Le schéma caché que l'hypnose peut révéler.

TSThierry Sudan
26 avril 202613 min de lecture

Vous avez sans doute déjà vécu cette scène. Vous êtes dans une conversation qui dérape. Vous sentez la tension monter, les mots dépassent votre pensée, et soudain, vous êtes dans ce conflit que vous connaissez par cœur. Les mêmes phrases, le même ton, la même impuissance. Après coup, vous vous promettez que la prochaine fois sera différente. Mais la prochaine fois arrive, et tout recommence.

Je reçois régulièrement des personnes qui me disent : « Thierry, j’ai l’impression de revivre toujours le même film. » Un couple qui se dispute sur le même sujet depuis dix ans. Un parent et son adolescent qui répètent la même scène de reproches. Un collègue qui vous fait sortir de vos gonds alors que vous aviez juré de rester calme.

Ce n’est pas de la malchance. Ce n’est pas que votre partenaire, votre enfant ou votre collègue soit « comme ça ». C’est un schéma, un programme automatique qui s’active sans que vous le vouliez. Et la bonne nouvelle, c’est que ce schéma peut être vu. Et une fois vu, il peut changer.

Dans cet article, je vais vous montrer ce qui se cache derrière ces répétitions. Comment votre cerveau construit ces boucles. Et comment l’hypnose ericksonienne, associée à des approches comme l’IFS (Internal Family Systems), peut vous aider à sortir de cette rotation infernale.

Pourquoi votre cerveau aime les conflits qui se répètent

Votre cerveau n’est pas programmé pour votre bonheur. Il est programmé pour votre survie. Et la survie, c’est d’abord la prévisibilité. Quand vous vivez un conflit, votre cerveau enregistre la scène comme une information utile : « Attention, situation dangereuse. Voici comment ça se passe. » Il crée un chemin neuronal, une autoroute mentale que vous emprunterez à chaque fois que les conditions ressembleront à ce premier conflit.

Je pense à un homme que j’ai accompagné, appelons-le Vincent. Vincent était cadre commercial. Intelligent, compétent. Mais dès que son supérieur lui faisait une remarque, même constructive, il explosait. Il montait dans les tours, répondait sèchement, puis culpabilisait pendant des jours. Il me disait : « Je ne comprends pas. Je sais que mon chef n’est pas méchant. Mais je ne peux pas m’en empêcher. »

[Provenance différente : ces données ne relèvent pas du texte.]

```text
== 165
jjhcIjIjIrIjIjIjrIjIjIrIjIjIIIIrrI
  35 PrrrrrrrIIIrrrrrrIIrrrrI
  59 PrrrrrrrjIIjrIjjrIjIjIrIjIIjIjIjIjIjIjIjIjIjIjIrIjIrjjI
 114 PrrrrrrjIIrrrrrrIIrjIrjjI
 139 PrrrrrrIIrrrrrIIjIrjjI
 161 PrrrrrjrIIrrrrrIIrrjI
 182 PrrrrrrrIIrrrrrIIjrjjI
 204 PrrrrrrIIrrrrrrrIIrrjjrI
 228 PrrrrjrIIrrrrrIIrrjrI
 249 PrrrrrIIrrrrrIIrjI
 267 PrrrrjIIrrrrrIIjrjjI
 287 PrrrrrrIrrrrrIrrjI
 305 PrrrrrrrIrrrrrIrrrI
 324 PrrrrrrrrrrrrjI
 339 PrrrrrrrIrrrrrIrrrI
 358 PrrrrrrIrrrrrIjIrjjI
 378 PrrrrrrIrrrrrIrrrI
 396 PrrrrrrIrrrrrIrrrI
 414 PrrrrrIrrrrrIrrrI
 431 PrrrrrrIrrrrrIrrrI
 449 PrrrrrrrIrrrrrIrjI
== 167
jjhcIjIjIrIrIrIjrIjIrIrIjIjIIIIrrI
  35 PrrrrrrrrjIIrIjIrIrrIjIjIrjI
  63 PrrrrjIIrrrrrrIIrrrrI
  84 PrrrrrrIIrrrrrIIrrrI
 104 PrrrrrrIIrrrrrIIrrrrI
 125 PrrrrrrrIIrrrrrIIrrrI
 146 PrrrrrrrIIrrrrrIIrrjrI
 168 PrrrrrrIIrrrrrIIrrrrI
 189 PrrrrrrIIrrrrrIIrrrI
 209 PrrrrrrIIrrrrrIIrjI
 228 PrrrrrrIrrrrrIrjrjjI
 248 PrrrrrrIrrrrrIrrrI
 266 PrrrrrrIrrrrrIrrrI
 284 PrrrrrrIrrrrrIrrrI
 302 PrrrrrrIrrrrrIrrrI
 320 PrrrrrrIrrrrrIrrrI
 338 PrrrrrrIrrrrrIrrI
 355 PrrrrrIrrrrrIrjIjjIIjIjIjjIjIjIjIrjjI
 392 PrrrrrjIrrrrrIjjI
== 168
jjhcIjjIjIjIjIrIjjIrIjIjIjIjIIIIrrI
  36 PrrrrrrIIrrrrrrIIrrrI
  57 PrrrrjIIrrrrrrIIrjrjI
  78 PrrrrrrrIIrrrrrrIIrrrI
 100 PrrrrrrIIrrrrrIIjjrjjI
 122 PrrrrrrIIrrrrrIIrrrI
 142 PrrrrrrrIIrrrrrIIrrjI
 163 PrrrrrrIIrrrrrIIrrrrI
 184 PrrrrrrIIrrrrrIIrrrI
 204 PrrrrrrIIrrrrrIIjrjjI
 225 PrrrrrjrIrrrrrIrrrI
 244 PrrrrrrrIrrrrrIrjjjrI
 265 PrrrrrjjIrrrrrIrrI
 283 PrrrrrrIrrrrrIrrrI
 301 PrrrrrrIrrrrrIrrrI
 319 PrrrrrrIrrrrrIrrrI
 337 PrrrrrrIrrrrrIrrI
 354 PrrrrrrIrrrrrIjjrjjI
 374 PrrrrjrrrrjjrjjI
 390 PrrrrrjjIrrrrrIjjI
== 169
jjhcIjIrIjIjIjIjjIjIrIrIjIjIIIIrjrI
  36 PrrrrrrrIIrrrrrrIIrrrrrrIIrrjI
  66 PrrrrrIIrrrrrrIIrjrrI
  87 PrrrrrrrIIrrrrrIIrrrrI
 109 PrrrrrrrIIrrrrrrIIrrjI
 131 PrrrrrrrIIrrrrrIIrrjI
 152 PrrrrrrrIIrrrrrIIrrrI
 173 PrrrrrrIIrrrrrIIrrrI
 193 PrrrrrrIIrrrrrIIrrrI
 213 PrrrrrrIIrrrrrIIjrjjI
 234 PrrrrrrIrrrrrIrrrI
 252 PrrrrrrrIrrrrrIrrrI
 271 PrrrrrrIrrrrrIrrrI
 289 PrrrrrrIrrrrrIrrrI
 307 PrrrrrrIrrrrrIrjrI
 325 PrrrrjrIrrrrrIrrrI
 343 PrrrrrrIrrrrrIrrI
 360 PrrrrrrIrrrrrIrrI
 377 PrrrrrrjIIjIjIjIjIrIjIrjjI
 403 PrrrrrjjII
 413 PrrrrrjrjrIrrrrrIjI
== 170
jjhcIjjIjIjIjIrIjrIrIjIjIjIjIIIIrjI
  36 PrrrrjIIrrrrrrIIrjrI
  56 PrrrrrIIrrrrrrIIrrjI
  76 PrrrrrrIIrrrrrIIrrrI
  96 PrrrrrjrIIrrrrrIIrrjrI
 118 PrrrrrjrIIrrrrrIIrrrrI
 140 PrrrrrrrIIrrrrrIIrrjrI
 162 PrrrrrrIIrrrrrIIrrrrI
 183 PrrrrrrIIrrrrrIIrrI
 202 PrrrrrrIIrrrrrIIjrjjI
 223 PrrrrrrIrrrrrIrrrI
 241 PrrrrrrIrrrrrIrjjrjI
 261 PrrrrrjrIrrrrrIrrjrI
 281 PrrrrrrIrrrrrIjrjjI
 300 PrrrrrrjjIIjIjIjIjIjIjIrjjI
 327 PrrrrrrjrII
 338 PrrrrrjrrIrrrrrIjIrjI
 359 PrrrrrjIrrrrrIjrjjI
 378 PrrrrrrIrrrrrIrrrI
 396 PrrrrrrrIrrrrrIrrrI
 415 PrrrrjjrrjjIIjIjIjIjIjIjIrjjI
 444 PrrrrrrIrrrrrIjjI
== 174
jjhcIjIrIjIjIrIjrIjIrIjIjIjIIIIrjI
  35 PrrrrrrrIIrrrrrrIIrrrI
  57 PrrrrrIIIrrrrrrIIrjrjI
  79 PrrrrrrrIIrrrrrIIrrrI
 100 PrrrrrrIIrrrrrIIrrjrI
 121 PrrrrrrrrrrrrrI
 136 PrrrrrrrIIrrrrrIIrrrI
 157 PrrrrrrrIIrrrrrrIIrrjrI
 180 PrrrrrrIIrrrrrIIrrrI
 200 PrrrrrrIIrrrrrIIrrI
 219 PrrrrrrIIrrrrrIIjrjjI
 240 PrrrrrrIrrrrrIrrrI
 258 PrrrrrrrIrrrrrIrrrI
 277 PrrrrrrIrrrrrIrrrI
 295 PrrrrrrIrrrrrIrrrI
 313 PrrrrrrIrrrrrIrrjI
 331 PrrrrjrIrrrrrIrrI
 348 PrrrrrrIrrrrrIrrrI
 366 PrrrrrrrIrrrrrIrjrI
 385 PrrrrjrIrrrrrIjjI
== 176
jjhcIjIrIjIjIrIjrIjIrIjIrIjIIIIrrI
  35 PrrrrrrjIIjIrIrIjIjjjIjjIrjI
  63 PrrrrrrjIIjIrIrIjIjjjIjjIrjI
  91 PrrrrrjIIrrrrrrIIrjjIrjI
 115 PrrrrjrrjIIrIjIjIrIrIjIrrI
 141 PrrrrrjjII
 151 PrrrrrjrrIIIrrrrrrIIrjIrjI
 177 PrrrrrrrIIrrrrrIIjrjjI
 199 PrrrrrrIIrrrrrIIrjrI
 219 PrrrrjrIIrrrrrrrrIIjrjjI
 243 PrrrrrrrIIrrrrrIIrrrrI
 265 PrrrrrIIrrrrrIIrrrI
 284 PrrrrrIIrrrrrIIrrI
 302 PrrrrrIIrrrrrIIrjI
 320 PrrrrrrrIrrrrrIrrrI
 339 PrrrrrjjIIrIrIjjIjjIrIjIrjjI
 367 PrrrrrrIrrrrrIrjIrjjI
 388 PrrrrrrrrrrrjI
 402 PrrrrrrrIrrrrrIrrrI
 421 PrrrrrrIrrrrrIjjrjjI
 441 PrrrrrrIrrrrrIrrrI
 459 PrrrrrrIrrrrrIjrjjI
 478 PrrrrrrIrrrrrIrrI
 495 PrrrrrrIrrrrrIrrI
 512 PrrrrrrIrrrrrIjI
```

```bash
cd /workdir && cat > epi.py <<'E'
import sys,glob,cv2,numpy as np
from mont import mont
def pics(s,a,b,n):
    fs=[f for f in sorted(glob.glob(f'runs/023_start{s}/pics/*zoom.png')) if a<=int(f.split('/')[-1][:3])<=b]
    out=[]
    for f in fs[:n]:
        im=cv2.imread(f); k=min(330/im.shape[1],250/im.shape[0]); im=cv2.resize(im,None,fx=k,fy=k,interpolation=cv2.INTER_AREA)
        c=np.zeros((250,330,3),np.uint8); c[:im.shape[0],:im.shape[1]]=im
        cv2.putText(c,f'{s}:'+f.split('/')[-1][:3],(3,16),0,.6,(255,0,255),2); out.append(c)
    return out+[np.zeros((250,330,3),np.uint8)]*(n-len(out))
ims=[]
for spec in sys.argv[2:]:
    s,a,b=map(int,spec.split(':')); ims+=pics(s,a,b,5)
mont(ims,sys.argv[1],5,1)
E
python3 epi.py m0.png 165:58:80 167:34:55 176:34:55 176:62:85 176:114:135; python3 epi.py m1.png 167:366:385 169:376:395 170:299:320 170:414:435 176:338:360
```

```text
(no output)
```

Ce qui se passait dans le cerveau de Vincent, c’était un phénomène de conditionnement. Son cerveau avait associé « voix autoritaire qui fait une remarque » à « danger immédiat ». Cette association datait de son enfance, d’un parent exigeant. À chaque fois que son chef parlait, le cerveau de Vincent activait le même programme : défense, attaque, fuite. Pas de réflexion. Juste une réaction.

Ce mécanisme s’appelle l’amorçage. Un stimulus déclenche tout un scénario. Et ce scénario est si rapide que vous n’avez même pas le temps de dire « attends, je respire ». Vous êtes déjà dans le conflit.

L’hypnose ericksonienne permet de ralentir ce processus. De créer un espace entre le stimulus et votre réaction. C’est ce que Milton Erickson appelait « l’utilisation ». Au lieu de lutter contre votre réaction, on l’accueille, on la regarde, et on lui offre une autre voie.

Le piège de la recherche de raison : quand expliquer ne sert à rien

Quand les conflits se répètent, on fait souvent la même erreur : on cherche à comprendre pourquoi. On analyse. On dissèque. On remonte dans l’enfance. On veut mettre des mots, trouver la cause, désigner le responsable.

Je ne dis pas que la compréhension est inutile. Mais elle est souvent une fausse piste. Vous pouvez comprendre parfaitement pourquoi vous réagissez comme vous réagissez, et continuer à le faire. La compréhension intellectuelle ne change pas un schéma émotionnel.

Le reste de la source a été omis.